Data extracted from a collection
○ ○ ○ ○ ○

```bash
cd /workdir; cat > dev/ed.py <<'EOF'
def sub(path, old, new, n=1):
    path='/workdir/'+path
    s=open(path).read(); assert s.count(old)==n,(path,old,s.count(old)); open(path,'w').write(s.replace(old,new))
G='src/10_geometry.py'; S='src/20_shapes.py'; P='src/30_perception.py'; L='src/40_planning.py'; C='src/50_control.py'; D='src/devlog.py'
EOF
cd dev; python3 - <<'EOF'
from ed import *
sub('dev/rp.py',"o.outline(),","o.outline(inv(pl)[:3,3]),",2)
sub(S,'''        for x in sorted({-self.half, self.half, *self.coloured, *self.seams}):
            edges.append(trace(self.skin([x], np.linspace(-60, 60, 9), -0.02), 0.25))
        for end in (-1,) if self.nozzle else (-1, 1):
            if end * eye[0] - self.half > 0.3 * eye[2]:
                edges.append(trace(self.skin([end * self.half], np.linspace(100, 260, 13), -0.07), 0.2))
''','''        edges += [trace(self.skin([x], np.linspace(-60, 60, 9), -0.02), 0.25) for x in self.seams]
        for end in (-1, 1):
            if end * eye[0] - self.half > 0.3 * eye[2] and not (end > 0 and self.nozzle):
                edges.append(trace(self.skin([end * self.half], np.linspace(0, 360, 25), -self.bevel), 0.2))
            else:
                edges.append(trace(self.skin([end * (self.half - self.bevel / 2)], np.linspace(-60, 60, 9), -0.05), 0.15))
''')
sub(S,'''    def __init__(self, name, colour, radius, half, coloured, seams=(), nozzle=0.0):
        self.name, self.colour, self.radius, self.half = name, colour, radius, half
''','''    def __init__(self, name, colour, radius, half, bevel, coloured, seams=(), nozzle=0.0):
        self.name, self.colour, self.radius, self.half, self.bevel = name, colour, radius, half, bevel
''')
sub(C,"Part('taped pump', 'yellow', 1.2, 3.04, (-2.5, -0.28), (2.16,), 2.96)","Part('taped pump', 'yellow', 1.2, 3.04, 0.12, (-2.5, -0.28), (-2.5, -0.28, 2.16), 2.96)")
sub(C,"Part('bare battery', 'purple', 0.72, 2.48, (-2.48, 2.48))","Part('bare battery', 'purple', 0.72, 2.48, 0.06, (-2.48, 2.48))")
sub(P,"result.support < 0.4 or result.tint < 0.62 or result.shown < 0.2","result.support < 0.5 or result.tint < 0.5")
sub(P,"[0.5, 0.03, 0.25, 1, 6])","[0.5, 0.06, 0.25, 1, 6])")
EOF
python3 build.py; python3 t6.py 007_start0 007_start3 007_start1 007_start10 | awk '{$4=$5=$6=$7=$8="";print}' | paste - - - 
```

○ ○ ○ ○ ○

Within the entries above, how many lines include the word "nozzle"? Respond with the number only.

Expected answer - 4